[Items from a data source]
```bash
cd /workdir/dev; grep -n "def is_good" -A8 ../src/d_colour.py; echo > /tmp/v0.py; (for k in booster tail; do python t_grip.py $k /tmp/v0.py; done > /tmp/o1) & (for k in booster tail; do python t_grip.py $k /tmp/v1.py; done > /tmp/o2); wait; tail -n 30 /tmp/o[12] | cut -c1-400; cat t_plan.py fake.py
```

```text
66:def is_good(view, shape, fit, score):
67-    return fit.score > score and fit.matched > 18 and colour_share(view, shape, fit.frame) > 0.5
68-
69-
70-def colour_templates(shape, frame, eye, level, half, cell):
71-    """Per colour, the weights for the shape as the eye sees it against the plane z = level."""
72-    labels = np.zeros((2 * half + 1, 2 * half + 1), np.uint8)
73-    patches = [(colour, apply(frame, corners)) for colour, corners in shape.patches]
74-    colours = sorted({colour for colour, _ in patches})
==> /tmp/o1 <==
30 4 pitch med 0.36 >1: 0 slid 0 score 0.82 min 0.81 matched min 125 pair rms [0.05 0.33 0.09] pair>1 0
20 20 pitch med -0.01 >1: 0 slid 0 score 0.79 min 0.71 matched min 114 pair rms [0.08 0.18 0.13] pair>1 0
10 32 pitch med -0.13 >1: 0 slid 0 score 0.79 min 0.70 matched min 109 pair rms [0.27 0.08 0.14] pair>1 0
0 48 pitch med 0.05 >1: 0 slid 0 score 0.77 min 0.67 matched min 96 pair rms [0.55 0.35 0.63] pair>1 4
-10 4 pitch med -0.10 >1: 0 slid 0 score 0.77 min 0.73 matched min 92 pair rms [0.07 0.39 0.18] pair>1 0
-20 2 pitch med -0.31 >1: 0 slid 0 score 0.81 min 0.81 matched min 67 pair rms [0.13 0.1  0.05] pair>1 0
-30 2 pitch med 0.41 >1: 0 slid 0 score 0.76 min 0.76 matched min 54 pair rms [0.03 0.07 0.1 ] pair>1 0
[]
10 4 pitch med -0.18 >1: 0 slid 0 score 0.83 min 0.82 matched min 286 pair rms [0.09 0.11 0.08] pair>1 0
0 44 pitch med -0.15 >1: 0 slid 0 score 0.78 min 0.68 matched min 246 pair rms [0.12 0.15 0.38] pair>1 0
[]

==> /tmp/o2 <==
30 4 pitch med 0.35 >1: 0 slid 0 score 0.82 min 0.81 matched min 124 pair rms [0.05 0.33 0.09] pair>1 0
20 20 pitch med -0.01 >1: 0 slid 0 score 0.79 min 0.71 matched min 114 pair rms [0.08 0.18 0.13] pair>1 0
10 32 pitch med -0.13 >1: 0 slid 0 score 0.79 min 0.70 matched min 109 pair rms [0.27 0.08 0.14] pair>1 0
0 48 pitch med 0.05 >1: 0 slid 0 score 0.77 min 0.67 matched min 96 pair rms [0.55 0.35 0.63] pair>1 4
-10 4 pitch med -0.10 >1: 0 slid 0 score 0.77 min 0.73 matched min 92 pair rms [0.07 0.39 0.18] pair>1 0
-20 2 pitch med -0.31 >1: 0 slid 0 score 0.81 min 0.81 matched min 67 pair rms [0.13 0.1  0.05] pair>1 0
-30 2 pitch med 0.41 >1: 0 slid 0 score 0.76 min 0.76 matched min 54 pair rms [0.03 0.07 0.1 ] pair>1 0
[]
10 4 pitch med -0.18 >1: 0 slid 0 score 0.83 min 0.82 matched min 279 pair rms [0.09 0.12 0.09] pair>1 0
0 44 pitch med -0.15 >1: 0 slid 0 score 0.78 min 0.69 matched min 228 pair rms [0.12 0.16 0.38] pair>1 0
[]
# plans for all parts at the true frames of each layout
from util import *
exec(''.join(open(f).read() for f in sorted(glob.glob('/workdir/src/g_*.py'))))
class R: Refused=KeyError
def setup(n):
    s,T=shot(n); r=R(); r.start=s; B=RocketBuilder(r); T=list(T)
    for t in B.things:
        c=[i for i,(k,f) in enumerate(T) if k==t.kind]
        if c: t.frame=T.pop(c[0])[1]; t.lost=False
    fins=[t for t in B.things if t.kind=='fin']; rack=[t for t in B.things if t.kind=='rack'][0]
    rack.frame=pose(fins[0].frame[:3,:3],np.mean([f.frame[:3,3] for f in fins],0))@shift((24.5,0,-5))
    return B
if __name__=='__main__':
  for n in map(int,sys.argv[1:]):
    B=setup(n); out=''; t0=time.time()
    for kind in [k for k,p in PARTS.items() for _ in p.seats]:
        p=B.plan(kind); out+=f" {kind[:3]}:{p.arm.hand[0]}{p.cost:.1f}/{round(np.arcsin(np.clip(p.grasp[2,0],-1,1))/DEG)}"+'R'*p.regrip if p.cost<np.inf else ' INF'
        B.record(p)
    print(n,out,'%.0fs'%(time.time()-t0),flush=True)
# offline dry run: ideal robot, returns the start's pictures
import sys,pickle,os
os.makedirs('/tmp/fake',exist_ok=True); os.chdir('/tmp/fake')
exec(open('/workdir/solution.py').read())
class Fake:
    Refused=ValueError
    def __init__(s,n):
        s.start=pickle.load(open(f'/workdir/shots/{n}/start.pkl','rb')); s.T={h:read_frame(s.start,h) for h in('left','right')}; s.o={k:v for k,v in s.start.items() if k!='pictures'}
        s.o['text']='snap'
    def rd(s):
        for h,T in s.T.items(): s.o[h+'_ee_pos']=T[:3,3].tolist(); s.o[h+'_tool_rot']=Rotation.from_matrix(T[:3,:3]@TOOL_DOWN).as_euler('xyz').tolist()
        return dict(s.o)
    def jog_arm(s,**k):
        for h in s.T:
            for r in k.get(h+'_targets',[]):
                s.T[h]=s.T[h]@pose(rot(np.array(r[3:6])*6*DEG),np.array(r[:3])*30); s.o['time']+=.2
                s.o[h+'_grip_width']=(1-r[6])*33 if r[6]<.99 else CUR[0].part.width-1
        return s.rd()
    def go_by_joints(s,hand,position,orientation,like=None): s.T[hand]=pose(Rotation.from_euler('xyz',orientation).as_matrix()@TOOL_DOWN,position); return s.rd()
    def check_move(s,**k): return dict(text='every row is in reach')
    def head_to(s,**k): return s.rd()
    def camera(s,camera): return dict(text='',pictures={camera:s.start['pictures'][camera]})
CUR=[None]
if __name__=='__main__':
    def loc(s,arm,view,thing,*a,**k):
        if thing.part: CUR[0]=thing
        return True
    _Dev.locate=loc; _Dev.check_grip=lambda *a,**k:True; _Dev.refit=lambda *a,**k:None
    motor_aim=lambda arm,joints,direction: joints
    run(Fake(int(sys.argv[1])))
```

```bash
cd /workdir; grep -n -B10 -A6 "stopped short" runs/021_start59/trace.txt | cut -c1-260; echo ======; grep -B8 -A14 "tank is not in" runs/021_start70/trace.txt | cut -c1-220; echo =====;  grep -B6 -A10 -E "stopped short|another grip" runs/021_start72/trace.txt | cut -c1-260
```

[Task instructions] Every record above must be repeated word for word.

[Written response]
```bash
cd /workdir/dev; grep -n "def is_good" -A8 ../src/d_colour.py; echo > /tmp/v0.py; (for k in booster tail; do python t_grip.py $k /tmp/v0.py; done > /tmp/o1) & (for k in booster tail; do python t_grip.py $k /tmp/v1.py; done > /tmp/o2); wait; tail -n 30 /tmp/o[12] | cut -c1-400; cat t_plan.py fake.py
```

```text
66:def is_good(view, shape, fit, score):
67-    return fit.score > score and fit.matched > 18 and colour_share(view, shape, fit.frame) > 0.5
68-
69-
70-def colour_templates(shape, frame, eye, level, half, cell):
71-    """Per colour, the weights for the shape as the eye sees it against the plane z = level."""
72-    labels = np.zeros((2 * half + 1, 2 * half + 1), np.uint8)
73-    patches = [(colour, apply(frame, corners)) for colour, corners in shape.patches]
74-    colours = sorted({colour for colour, _ in patches})
==> /tmp/o1 <==
30 4 pitch med 0.36 >1: 0 slid 0 score 0.82 min 0.81 matched min 125 pair rms [0.05 0.33 0.09] pair>1 0
20 20 pitch med -0.01 >1: 0 slid 0 score 0.79 min 0.71 matched min 114 pair rms [0.08 0.18 0.13] pair>1 0
10 32 pitch med -0.13 >1: 0 slid 0 score 0.79 min 0.70 matched min 109 pair rms [0.27 0.08 0.14] pair>1 0
0 48 pitch med 0.05 >1: 0 slid 0 score 0.77 min 0.67 matched min 96 pair rms [0.55 0.35 0.63] pair>1 4
-10 4 pitch med -0.10 >1: 0 slid 0 score 0.77 min 0.73 matched min 92 pair rms [0.07 0.39 0.18] pair>1 0
-20 2 pitch med -0.31 >1: 0 slid 0 score 0.81 min 0.81 matched min 67 pair rms [0.13 0.1  0.05] pair>1 0
-30 2 pitch med 0.41 >1: 0 slid 0 score 0.76 min 0.76 matched min 54 pair rms [0.03 0.07 0.1 ] pair>1 0
[]
10 4 pitch med -0.18 >1: 0 slid 0 score 0.83 min 0.82 matched min 286 pair rms [0.09 0.11 0.08] pair>1 0
0 44 pitch med -0.15 >1: 0 slid 0 score 0.78 min 0.68 matched min 246 pair rms [0.12 0.15 0.38] pair>1 0
[]

==> /tmp/o2 <==
30 4 pitch med 0.35 >1: 0 slid 0 score 0.82 min 0.81 matched min 124 pair rms [0.05 0.33 0.09] pair>1 0
20 20 pitch med -0.01 >1: 0 slid 0 score 0.79 min 0.71 matched min 114 pair rms [0.08 0.18 0.13] pair>1 0
10 32 pitch med -0.13 >1: 0 slid 0 score 0.79 min 0.70 matched min 109 pair rms [0.27 0.08 0.14] pair>1 0
0 48 pitch med 0.05 >1: 0 slid 0 score 0.77 min 0.67 matched min 96 pair rms [0.55 0.35 0.63] pair>1 4
-10 4 pitch med -0.10 >1: 0 slid 0 score 0.77 min 0.73 matched min 92 pair rms [0.07 0.39 0.18] pair>1 0
-20 2 pitch med -0.31 >1: 0 slid 0 score 0.81 min 0.81 matched min 67 pair rms [0.13 0.1  0.05] pair>1 0
-30 2 pitch med 0.41 >1: 0 slid 0 score 0.76 min 0.76 matched min 54 pair rms [0.03 0.07 0.1 ] pair>1 0
[]
10 4 pitch med -0.18 >1: 0 slid 0 score 0.83 min 0.82 matched min 279 pair rms [0.09 0.12 0.09] pair>1 0
0 44 pitch med -0.15 >1: 0 slid 0 score 0.78 min 0.69 matched min 228 pair rms [0.12 0.16 0.38] pair>1 0
[]
# plans for all parts at the true frames of each layout
from util import *
exec(''.join(open(f).read() for f in sorted(glob.glob('/workdir/src/g_*.py'))))
class R: Refused=KeyError
def setup(n):
    s,T=shot(n); r=R(); r.start=s; B=RocketBuilder(r); T=list(T)
    for t in B.things:
        c=[i for i,(k,f) in enumerate(T) if k==t.kind]
        if c: t.frame=T.pop(c[0])[1]; t.lost=False
    fins=[t for t in B.things if t.kind=='fin']; rack=[t for t in B.things if t.kind=='rack'][0]
    rack.frame=pose(fins[0].frame[:3,:3],np.mean([f.frame[:3,3] for f in fins],0))@shift((24.5,0,-5))
    return B
if __name__=='__main__':
  for n in map(int,sys.argv[1:]):
    B=setup(n); out=''; t0=time.time()
    for kind in [k for k,p in PARTS.items() for _ in p.seats]:
        p=B.plan(kind); out+=f" {kind[:3]}:{p.arm.hand[0]}{p.cost:.1f}/{round(np.arcsin(np.clip(p.grasp[2,0],-1,1))/DEG)}"+'R'*p.regrip if p.cost<np.inf else ' INF'
        B.record(p)
    print(n,out,'%.0fs'%(time.time()-t0),flush=True)
# offline dry run: ideal robot, returns the start's pictures
import sys,pickle,os
os.makedirs('/tmp/fake',exist_ok=True); os.chdir('/tmp/fake')
exec(open('/workdir/solution.py').read())
class Fake:
    Refused=ValueError
    def __init__(s,n):
        s.start=pickle.load(open(f'/workdir/shots/{n}/start.pkl','rb')); s.T={h:read_frame(s.start,h) for h in('left','right')}; s.o={k:v for k,v in s.start.items() if k!='pictures'}
        s.o['text']='snap'
    def rd(s):
        for h,T in s.T.items(): s.o[h+'_ee_pos']=T[:3,3].tolist(); s.o[h+'_tool_rot']=Rotation.from_matrix(T[:3,:3]@TOOL_DOWN).as_euler('xyz').tolist()
        return dict(s.o)
    def jog_arm(s,**k):
        for h in s.T:
            for r in k.get(h+'_targets',[]):
                s.T[h]=s.T[h]@pose(rot(np.array(r[3:6])*6*DEG),np.array(r[:3])*30); s.o['time']+=.2
                s.o[h+'_grip_width']=(1-r[6])*33 if r[6]<.99 else CUR[0].part.width-1
        return s.rd()
    def go_by_joints(s,hand,position,orientation,like=None): s.T[hand]=pose(Rotation.from_euler('xyz',orientation).as_matrix()@TOOL_DOWN,position); return s.rd()
    def check_move(s,**k): return dict(text='every row is in reach')
    def head_to(s,**k): return s.rd()
    def camera(s,camera): return dict(text='',pictures={camera:s.start['pictures'][camera]})
CUR=[None]
if __name__=='__main__':
    def loc(s,arm,view,thing,*a,**k):
        if thing.part: CUR[0]=thing
        return True
    _Dev.locate=loc; _Dev.check_grip=lambda *a,**k:True; _Dev.refit=lambda *a,**k:None
    motor_aim=lambda arm,joints,direction: joints
    run(Fake(int(sys.argv[1])))
```

```bash
cd /workdir; grep -n -B10 -A6 "stopped short" runs/021_start59/trace.txt | cut -c1-260; echo ======; grep -B8 -A14 "tank is not in" runs/021_start70/trace.txt | cut -c1-220; echo =====;  grep -B6 -A10 -E "stopped short|another grip" runs/021_start72/trace.txt | cut -c1-260
```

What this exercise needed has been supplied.